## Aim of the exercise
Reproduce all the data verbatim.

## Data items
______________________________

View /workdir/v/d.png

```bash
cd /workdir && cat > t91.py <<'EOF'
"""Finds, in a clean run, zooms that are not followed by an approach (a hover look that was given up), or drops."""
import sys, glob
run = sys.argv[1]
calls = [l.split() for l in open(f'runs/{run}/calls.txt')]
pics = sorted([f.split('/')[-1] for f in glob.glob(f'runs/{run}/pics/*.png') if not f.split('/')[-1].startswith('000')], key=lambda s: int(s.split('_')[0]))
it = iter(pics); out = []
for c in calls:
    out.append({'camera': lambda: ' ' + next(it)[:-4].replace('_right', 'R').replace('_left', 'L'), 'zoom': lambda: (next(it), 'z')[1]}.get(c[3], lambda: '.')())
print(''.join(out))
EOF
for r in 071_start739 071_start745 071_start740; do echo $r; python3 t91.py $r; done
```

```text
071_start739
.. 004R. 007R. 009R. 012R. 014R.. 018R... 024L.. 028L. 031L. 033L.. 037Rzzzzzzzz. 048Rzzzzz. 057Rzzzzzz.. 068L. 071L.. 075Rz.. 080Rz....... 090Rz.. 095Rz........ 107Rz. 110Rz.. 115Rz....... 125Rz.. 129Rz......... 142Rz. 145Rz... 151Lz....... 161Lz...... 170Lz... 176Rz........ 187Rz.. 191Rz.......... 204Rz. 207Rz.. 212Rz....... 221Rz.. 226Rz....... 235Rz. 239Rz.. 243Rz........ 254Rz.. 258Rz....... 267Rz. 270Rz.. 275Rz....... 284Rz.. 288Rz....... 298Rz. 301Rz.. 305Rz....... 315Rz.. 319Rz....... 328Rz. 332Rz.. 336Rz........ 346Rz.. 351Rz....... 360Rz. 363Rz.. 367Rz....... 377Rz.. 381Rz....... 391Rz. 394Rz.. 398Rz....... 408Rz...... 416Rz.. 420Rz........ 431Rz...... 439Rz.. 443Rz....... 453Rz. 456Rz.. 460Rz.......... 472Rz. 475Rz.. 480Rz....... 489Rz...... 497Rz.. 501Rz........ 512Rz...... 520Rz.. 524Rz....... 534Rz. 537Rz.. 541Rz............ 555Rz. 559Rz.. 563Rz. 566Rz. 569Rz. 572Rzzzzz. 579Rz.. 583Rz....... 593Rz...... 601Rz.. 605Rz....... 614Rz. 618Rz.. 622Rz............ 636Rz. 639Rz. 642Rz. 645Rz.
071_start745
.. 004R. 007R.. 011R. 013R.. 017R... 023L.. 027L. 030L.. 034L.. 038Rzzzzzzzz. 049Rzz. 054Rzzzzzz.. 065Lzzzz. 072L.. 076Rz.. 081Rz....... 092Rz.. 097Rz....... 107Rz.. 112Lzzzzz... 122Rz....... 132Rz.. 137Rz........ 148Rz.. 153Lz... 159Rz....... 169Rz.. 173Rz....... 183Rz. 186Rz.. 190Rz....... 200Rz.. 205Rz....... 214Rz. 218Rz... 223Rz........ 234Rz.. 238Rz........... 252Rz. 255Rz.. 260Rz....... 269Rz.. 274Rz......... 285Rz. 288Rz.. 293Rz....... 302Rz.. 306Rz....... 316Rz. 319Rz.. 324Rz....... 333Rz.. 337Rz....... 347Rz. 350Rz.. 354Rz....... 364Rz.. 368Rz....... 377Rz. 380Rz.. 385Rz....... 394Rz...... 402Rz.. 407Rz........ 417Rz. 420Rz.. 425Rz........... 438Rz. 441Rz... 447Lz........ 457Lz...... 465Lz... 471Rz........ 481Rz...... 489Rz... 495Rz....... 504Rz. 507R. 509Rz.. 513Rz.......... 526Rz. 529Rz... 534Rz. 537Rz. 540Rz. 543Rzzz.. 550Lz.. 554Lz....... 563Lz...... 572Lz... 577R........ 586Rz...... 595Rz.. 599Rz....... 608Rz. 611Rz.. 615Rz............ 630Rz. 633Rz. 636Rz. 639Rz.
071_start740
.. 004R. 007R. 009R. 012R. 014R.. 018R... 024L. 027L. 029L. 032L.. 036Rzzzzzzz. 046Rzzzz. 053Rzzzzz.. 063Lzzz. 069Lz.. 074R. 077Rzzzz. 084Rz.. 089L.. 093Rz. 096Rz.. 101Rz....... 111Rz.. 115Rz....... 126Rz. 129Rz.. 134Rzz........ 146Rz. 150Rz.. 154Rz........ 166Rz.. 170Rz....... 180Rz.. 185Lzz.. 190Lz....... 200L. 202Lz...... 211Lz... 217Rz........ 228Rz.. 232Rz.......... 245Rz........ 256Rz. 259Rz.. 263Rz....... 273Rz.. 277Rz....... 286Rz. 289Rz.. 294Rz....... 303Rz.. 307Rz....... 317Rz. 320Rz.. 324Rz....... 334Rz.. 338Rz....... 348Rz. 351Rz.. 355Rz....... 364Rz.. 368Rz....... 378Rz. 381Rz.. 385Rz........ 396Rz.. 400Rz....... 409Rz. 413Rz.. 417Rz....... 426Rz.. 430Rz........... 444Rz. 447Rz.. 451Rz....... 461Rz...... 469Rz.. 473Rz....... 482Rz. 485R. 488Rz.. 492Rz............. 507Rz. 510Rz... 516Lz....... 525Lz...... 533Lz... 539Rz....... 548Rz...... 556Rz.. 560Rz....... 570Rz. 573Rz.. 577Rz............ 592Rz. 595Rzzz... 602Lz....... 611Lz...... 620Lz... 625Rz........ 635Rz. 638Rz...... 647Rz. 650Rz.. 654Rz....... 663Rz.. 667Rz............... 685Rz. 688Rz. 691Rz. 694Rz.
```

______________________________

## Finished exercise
View /workdir/v/d.png

```bash
cd /workdir && cat > t91.py <<'EOF'
"""Finds, in a clean run, zooms that are not followed by an approach (a hover look that was given up), or drops."""
import sys, glob
run = sys.argv[1]
calls = [l.split() for l in open(f'runs/{run}/calls.txt')]
pics = sorted([f.split('/')[-1] for f in glob.glob(f'runs/{run}/pics/*.png') if not f.split('/')[-1].startswith('000')], key=lambda s: int(s.split('_')[0]))
it = iter(pics); out = []
for c in calls:
    out.append({'camera': lambda: ' ' + next(it)[:-4].replace('_right', 'R').replace('_left', 'L'), 'zoom': lambda: (next(it), 'z')[1]}.get(c[3], lambda: '.')())
print(''.join(out))
EOF
for r in 071_start739 071_start745 071_start740; do echo $r; python3 t91.py $r; done
```

```text
071_start739
.. 004R. 007R. 009R. 012R. 014R.. 018R... 024L.. 028L. 031L. 033L.. 037Rzzzzzzzz. 048Rzzzzz. 057Rzzzzzz.. 068L. 071L.. 075Rz.. 080Rz....... 090Rz.. 095Rz........ 107Rz. 110Rz.. 115Rz....... 125Rz.. 129Rz......... 142Rz. 145Rz... 151Lz....... 161Lz...... 170Lz... 176Rz........ 187Rz.. 191Rz.......... 204Rz. 207Rz.. 212Rz....... 221Rz.. 226Rz....... 235Rz. 239Rz.. 243Rz........ 254Rz.. 258Rz....... 267Rz. 270Rz.. 275Rz....... 284Rz.. 288Rz....... 298Rz. 301Rz.. 305Rz....... 315Rz.. 319Rz....... 328Rz. 332Rz.. 336Rz........ 346Rz.. 351Rz....... 360Rz. 363Rz.. 367Rz....... 377Rz.. 381Rz....... 391Rz. 394Rz.. 398Rz....... 408Rz...... 416Rz.. 420Rz........ 431Rz...... 439Rz.. 443Rz....... 453Rz. 456Rz.. 460Rz.......... 472Rz. 475Rz.. 480Rz....... 489Rz...... 497Rz.. 501Rz........ 512Rz...... 520Rz.. 524Rz....... 534Rz. 537Rz.. 541Rz............ 555Rz. 559Rz.. 563Rz. 566Rz. 569Rz. 572Rzzzzz. 579Rz.. 583Rz....... 593Rz...... 601Rz.. 605Rz....... 614Rz. 618Rz.. 622Rz............ 636Rz. 639Rz. 642Rz. 645Rz.
071_start745
.. 004R. 007R.. 011R. 013R.. 017R... 023L.. 027L. 030L.. 034L.. 038Rzzzzzzzz. 049Rzz. 054Rzzzzzz.. 065Lzzzz. 072L.. 076Rz.. 081Rz....... 092Rz.. 097Rz....... 107Rz.. 112Lzzzzz... 122Rz....... 132Rz.. 137Rz........ 148Rz.. 153Lz... 159Rz....... 169Rz.. 173Rz....... 183Rz. 186Rz.. 190Rz....... 200Rz.. 205Rz....... 214Rz. 218Rz... 223Rz........ 234Rz.. 238Rz........... 252Rz. 255Rz.. 260Rz....... 269Rz.. 274Rz......... 285Rz. 288Rz.. 293Rz....... 302Rz.. 306Rz....... 316Rz. 319Rz.. 324Rz....... 333Rz.. 337Rz....... 347Rz. 350Rz.. 354Rz....... 364Rz.. 368Rz....... 377Rz. 380Rz.. 385Rz....... 394Rz...... 402Rz.. 407Rz........ 417Rz. 420Rz.. 425Rz........... 438Rz. 441Rz... 447Lz........ 457Lz...... 465Lz... 471Rz........ 481Rz...... 489Rz... 495Rz....... 504Rz. 507R. 509Rz.. 513Rz.......... 526Rz. 529Rz... 534Rz. 537Rz. 540Rz. 543Rzzz.. 550Lz.. 554Lz....... 563Lz...... 572Lz... 577R........ 586Rz...... 595Rz.. 599Rz....... 608Rz. 611Rz.. 615Rz............ 630Rz. 633Rz. 636Rz. 639Rz.
071_start740
.. 004R. 007R. 009R. 012R. 014R.. 018R... 024L. 027L. 029L. 032L.. 036Rzzzzzzz. 046Rzzzz. 053Rzzzzz.. 063Lzzz. 069Lz.. 074R. 077Rzzzz. 084Rz.. 089L.. 093Rz. 096Rz.. 101Rz....... 111Rz.. 115Rz....... 126Rz. 129Rz.. 134Rzz........ 146Rz. 150Rz.. 154Rz........ 166Rz.. 170Rz....... 180Rz.. 185Lzz.. 190Lz....... 200L. 202Lz...... 211Lz... 217Rz........ 228Rz.. 232Rz.......... 245Rz........ 256Rz. 259Rz.. 263Rz....... 273Rz.. 277Rz....... 286Rz. 289Rz.. 294Rz....... 303Rz.. 307Rz....... 317Rz. 320Rz.. 324Rz....... 334Rz.. 338Rz....... 348Rz. 351Rz.. 355Rz....... 364Rz.. 368Rz....... 378Rz. 381Rz.. 385Rz........ 396Rz.. 400Rz....... 409Rz. 413Rz.. 417Rz....... 426Rz.. 430Rz........... 444Rz. 447Rz.. 451Rz....... 461Rz...... 469Rz.. 473Rz....... 482Rz. 485R. 488Rz.. 492Rz............. 507Rz. 510Rz... 516Lz....... 525Lz...... 533Lz... 539Rz....... 548Rz...... 556Rz.. 560Rz....... 570Rz. 573Rz.. 577Rz............ 592Rz. 595Rzzz... 602Lz....... 611Lz...... 620Lz... 625Rz........ 635Rz. 638Rz...... 647Rz. 650Rz.. 654Rz....... 663Rz.. 667Rz............... 685Rz. 688Rz. 691Rz. 694Rz.
```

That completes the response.